For classification, the current approximate definitions are as under:
- Mega-cap – Companies such as Apple, Amazon, and Facebook with a market capitalization of $200 billion and higher.
- Big-cap – Companies such as Nvidia, J&J, and PayPal with a market capitalization of $10 billion and more
- Mid-cap – Companies such as Hewlett Packard Enterprise Co, Hyatt Hotels Corp, and Franklin Resources Inc, with a market capitalization between $2 billion and $10 billion
- Small-cap – Companies such as GameStop Corp., Cassava Sciences Inc, and Corsair Gaming Inc. with a $300 million to $2 billion market capitalization.

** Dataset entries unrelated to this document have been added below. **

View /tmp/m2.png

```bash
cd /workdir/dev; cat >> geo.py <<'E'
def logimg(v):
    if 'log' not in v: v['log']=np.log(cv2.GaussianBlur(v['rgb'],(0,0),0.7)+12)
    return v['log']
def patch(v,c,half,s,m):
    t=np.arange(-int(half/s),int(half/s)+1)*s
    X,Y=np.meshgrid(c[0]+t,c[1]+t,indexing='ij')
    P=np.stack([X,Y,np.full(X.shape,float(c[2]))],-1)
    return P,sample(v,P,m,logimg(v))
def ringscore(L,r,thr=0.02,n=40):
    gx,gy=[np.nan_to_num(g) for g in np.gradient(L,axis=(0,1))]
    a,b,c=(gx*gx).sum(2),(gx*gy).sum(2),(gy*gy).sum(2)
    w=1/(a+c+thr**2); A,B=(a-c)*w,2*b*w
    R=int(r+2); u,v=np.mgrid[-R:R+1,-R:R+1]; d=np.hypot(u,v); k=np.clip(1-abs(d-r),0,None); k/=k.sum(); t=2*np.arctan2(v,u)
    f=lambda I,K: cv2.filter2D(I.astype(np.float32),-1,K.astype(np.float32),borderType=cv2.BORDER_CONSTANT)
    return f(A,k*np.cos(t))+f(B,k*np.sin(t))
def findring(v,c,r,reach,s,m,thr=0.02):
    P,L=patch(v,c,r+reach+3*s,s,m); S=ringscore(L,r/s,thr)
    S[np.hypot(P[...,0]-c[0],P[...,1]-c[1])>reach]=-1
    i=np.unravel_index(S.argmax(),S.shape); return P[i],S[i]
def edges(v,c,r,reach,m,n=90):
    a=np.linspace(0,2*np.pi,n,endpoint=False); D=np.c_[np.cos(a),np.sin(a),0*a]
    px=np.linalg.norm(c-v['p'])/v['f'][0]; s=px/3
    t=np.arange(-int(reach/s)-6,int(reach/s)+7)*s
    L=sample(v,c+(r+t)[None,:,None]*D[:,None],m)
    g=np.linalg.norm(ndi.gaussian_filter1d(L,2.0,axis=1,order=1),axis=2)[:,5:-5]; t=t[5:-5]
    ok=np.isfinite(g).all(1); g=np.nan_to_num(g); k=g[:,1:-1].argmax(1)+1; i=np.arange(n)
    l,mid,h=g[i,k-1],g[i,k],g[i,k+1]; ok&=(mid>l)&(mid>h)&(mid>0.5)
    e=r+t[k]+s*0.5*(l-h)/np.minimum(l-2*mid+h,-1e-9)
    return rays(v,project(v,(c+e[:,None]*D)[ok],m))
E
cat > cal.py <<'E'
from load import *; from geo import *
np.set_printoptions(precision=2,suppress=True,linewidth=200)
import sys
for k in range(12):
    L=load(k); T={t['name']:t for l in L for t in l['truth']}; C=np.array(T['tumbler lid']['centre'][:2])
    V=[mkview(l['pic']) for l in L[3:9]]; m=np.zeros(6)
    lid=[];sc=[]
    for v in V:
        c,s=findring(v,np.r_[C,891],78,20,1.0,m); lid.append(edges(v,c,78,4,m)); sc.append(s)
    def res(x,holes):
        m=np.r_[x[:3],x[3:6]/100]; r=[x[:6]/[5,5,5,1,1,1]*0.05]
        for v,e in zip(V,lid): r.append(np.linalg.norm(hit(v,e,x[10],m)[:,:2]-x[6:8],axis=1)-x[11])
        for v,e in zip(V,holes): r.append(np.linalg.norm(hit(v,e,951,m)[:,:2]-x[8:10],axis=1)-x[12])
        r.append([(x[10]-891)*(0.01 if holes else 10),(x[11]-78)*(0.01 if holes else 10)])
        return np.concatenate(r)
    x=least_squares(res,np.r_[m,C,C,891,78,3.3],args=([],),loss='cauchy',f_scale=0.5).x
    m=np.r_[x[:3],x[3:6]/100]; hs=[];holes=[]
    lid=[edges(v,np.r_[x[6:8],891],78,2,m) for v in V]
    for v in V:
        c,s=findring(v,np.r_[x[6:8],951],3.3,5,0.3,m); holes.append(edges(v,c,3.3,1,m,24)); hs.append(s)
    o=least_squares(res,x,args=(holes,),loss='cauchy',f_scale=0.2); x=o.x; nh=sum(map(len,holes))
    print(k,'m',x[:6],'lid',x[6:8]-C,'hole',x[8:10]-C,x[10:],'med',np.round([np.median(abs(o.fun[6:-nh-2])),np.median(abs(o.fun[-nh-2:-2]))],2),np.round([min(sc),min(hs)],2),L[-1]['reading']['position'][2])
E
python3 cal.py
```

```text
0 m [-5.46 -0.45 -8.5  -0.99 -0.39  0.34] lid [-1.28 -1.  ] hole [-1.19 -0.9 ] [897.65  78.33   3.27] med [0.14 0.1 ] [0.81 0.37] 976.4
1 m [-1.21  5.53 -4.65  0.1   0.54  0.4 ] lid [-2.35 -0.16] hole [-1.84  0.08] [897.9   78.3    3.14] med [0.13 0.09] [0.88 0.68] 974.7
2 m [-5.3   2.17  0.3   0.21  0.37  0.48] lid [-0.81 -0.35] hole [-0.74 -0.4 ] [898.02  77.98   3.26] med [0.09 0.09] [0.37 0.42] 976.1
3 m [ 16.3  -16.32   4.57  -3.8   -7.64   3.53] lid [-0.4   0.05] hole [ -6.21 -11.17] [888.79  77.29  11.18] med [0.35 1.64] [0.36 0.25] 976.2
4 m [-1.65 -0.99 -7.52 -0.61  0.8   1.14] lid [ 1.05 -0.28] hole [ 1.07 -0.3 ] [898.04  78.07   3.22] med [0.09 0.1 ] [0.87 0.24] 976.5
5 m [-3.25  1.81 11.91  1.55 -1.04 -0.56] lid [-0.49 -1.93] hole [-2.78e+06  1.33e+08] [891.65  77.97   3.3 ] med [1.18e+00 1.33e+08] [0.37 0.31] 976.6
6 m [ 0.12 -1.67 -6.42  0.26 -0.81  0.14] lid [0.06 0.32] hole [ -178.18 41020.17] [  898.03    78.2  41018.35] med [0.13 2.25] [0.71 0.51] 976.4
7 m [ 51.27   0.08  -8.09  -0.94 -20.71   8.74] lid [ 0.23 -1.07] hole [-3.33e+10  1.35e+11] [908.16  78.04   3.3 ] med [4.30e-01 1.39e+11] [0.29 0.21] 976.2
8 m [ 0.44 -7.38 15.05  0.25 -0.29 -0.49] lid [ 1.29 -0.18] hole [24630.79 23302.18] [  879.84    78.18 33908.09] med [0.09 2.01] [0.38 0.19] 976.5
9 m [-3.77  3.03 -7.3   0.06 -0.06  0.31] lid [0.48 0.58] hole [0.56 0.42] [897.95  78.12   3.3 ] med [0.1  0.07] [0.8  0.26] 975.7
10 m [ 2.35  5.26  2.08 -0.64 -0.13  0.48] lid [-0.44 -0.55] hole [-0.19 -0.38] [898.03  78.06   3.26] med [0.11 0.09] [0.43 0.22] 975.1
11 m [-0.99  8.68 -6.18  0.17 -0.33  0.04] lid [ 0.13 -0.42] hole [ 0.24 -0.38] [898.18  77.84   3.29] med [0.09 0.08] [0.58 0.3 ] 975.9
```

- Micro-cap – companies such as Magna Chip Semiconductor Corporation, Trebia Acquisition Corp., and Forterra Inc. with a market capitalization ranging from $50 million to $300 million
- Nano-cap – companies such as Ever-Glory Intl, Sigma Labs, and iFresh with a market capitalization below $50 million
You must remember that these categorisations are fluid and not fixed. They could change slightly depending on the brokers. As such, several circles regard stocks with a market capitalisation greater than $100 billion as mega caps. These categories have grown over time in conjunction with the market indexes. For instance, during the early 1980s, a company with a market cap of $1 billion or more was considered a big cap stock. But nowadays, such a company will be categorised as a small-cap.
Changing Scenarios and Numbers
Usually, it is the big cap stocks that get most of Wall Street's attention because that's where most of the lucrative investment banking businesses are concentrated. As large-cap stocks make up the majority of the equity market in the United States, they constitute the core of most of the investor portfolios.
Mega-cap stocks tend to shift in numbers. Hence, you will see that the numbers of mega stock companies change from time to time. While there were 17 of them in 2007, by 2010, there were less than five. In recent years, mega-cap stocks have made a comeback, mainly because of the technology giants such as Apple. At present, there are about a dozen mega-cap companies with a market capitalisation of over $300 billion trading in the US. Most of these companies are in the technology sector.
How are the Small Caps Performing?
As we mentioned earlier, just because they have a smaller market cap doesn't mean they don’t have value or offer great returns. You’ll find some small cap stocks to be more valuable as they enjoy some of the strongest track records, especially after the 1970s. When you take a closer look, you’ll also find that many of them outperform their large-cap contemporaries. This is because the large caps have matured over the years while the small caps are still growing.
Sometimes, the numbers and labels are meaningless. Labels such as small, big, mega, and the like may not indicate anything. This applies to the market capitalisation scenario too. Moreover, the various labels attached to the stock markets and indices can be confusing. For instance, the Dow Jones Industrial Average (DJIA) is regarded as containing only big-cap stocks whereas the NASDAQ is often considered the one that trades in the small-cap stocks. While these perceptions were largely true before the 1990s, they are no longer so. Times have changed and along with the tech boom, the market caps of most stock exchanges and indices are now varied and intersecting.
That is why relative terms such as small, big, and mega cannot be taken at their face value. They are often subjective and undergo regular changes. The most important thing to remember is that big does not always mean less risk or more profit. You need to bank on your research, experience as well as expert advice to make the correct investment decision. Don’t go by the market cap alone.